We’ll want to, but as long as they’re safe (including in their bodies with sensory and physiological needs met), we don’t need to - any more than we need to protect them from the discomfort of seatbelts, bike helmets, boundaries, brushing their teeth.

Courage isn’t an absence of anxiety. It’s the anxiety that makes something brave. Courage is about handling the discomfort of anxiety.

When we hold them back from anxiety, we hold them back - from growth, from discovery, and from building their bravery muscles.

The distress and discomfort that come with anxiety won’t hurt them. What hurts them is the same thing that hurts all of us - feeling alone in distress. So this is what we will protect them from - not the anxiety, but feeling alone in it.

To do this, speak to the anxiety AND the courage. 

This will also help them feel safer with their anxiety. It puts a story of brave to it rather than a story of deficiency (‘I feel like this because there’s something wrong with me,’) or a story of disaster (‘I feel like this because something bad is about to happen.’).

Normalise, see them, and let them feel you with them. This might sound something like:

‘This feels big doesn’t it. Of course you feel anxious. You’re doing something big/ brave/ important, and that’s how brave feels. It feels scary, stressful, big. It feels like anxiety. It feels like you feel right now. I know you can handle this. We’ll handle it together.’

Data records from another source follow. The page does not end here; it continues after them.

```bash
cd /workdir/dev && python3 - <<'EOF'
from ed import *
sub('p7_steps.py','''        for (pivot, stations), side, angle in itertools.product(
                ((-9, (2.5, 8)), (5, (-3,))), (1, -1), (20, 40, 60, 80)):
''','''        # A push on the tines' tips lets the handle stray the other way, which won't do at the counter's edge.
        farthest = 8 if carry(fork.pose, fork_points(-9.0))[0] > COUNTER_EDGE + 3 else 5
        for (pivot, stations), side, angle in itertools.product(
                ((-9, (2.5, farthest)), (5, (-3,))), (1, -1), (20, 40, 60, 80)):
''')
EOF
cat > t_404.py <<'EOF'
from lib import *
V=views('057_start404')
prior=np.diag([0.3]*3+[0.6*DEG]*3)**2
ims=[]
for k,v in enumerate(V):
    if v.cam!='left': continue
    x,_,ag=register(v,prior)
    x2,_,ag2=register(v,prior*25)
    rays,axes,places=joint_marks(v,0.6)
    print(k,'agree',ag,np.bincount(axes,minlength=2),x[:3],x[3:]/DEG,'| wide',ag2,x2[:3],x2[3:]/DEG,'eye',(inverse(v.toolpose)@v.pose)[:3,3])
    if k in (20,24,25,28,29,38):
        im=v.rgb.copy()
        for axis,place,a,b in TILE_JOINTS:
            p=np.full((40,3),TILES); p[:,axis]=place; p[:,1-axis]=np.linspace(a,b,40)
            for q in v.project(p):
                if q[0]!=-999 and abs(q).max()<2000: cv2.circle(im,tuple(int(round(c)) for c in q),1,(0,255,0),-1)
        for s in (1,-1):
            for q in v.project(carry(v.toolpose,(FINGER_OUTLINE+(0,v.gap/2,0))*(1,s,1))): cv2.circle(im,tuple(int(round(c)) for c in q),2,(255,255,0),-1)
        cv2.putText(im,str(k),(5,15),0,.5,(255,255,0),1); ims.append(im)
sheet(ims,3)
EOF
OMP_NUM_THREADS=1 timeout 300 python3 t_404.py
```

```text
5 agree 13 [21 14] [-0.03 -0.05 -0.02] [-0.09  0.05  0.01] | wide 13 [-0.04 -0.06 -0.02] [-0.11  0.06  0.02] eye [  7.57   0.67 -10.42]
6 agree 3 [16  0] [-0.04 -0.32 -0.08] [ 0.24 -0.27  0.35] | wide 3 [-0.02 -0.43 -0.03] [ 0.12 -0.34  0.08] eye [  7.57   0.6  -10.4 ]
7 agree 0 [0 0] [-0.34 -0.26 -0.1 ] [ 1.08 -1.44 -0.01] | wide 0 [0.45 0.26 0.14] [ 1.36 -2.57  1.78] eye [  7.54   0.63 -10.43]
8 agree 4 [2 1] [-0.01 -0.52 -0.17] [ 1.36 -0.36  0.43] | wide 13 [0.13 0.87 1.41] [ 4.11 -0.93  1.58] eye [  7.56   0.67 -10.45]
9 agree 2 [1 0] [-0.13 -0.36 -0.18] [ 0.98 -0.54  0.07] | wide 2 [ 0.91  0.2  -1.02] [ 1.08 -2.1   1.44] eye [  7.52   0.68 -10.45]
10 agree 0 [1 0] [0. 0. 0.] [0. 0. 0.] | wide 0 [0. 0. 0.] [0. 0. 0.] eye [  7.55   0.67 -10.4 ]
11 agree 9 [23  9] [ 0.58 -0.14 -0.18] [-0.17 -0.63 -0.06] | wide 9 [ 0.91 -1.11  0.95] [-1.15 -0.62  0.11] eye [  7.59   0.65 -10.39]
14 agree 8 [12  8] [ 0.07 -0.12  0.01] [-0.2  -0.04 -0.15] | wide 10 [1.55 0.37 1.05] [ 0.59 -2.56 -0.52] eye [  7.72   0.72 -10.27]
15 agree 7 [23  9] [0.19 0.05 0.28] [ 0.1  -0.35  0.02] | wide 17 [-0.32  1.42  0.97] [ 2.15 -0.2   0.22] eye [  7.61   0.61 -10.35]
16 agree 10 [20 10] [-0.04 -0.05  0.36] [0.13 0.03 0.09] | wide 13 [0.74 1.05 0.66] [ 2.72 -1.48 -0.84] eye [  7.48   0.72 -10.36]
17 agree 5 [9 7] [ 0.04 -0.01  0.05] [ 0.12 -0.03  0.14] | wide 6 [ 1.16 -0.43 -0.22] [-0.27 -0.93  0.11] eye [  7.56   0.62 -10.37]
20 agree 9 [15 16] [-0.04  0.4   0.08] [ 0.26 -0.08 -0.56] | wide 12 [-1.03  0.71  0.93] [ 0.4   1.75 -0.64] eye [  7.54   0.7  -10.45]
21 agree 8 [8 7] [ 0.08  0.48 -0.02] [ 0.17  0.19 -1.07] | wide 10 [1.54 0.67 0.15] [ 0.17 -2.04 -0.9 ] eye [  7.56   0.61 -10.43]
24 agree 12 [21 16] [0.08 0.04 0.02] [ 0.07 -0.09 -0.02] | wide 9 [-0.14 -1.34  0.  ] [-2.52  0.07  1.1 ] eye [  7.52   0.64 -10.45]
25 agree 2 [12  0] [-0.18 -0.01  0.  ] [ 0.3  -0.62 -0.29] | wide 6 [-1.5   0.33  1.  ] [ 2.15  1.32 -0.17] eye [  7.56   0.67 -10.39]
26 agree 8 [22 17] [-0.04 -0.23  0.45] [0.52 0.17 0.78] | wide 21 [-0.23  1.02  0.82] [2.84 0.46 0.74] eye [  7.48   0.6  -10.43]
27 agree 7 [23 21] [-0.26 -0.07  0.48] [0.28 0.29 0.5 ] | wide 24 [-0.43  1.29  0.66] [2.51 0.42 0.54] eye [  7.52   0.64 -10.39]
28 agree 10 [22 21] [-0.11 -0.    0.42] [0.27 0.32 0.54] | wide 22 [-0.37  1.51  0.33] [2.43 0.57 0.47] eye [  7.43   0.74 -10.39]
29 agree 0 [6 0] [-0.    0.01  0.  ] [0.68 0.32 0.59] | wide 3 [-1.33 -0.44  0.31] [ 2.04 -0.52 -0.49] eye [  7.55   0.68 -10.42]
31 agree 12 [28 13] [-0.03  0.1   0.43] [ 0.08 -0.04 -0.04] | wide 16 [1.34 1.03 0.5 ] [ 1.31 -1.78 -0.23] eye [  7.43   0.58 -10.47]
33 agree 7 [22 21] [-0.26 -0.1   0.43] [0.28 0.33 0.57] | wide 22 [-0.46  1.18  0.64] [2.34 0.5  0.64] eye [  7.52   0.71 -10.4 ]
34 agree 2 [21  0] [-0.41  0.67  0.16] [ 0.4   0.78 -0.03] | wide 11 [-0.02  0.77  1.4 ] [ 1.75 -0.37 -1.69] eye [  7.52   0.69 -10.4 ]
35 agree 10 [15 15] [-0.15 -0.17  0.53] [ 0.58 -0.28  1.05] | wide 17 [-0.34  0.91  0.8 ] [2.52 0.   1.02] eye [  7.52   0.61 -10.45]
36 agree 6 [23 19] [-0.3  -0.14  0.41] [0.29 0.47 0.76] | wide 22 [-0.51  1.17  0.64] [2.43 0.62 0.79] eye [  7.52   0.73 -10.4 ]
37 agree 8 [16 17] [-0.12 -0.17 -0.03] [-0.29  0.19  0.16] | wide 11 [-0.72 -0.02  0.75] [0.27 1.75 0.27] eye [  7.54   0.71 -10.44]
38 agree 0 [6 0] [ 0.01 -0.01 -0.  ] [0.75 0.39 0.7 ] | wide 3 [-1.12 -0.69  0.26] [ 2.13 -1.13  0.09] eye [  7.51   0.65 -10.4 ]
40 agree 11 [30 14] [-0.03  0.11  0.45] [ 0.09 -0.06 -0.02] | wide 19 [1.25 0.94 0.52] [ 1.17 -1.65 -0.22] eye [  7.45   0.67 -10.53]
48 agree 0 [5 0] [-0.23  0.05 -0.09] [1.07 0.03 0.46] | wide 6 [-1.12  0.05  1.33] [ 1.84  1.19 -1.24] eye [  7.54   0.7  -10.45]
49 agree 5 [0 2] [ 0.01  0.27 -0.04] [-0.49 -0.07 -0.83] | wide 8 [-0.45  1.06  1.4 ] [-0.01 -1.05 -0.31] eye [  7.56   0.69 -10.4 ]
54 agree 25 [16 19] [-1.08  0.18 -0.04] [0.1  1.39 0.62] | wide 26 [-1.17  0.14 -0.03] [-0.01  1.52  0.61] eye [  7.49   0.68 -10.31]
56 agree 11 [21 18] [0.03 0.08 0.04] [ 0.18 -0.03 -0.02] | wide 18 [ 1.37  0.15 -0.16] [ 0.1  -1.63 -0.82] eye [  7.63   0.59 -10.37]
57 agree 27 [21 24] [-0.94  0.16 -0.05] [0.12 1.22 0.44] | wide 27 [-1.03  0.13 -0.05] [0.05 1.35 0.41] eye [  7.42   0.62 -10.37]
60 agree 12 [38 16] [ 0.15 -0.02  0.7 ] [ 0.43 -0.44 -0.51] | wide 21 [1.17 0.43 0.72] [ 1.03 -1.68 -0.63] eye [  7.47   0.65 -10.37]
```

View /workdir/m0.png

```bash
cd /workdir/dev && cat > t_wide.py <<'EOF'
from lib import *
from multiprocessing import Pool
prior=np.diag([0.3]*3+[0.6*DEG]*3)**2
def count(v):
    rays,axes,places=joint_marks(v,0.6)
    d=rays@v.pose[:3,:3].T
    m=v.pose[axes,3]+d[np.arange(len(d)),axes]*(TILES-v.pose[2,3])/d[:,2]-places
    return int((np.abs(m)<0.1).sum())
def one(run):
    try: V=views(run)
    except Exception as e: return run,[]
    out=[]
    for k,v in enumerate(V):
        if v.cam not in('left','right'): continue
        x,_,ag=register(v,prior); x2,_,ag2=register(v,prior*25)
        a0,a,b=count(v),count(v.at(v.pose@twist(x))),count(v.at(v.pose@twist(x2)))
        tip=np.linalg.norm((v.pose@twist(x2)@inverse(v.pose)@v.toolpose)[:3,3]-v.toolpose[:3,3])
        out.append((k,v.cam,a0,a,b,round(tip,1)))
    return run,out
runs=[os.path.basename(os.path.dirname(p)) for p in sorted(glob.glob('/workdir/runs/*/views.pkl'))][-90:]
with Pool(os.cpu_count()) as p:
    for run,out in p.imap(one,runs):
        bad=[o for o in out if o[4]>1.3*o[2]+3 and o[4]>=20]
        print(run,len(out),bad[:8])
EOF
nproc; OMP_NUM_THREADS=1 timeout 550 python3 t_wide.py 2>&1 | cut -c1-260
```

It doesn’t matter how well they handle it and it doesn’t matter how big the brave thing is. The edges are where the edges are, and anxiety means they are expanding those edges.

We don’t get strong by lifting toothpicks. We get strong by lifting as much as we can, and then a little bit more for a little bit longer. And we do this again and again, until that feels okay. Then we go a little bit further. Brave builds the same way - one brave step after another.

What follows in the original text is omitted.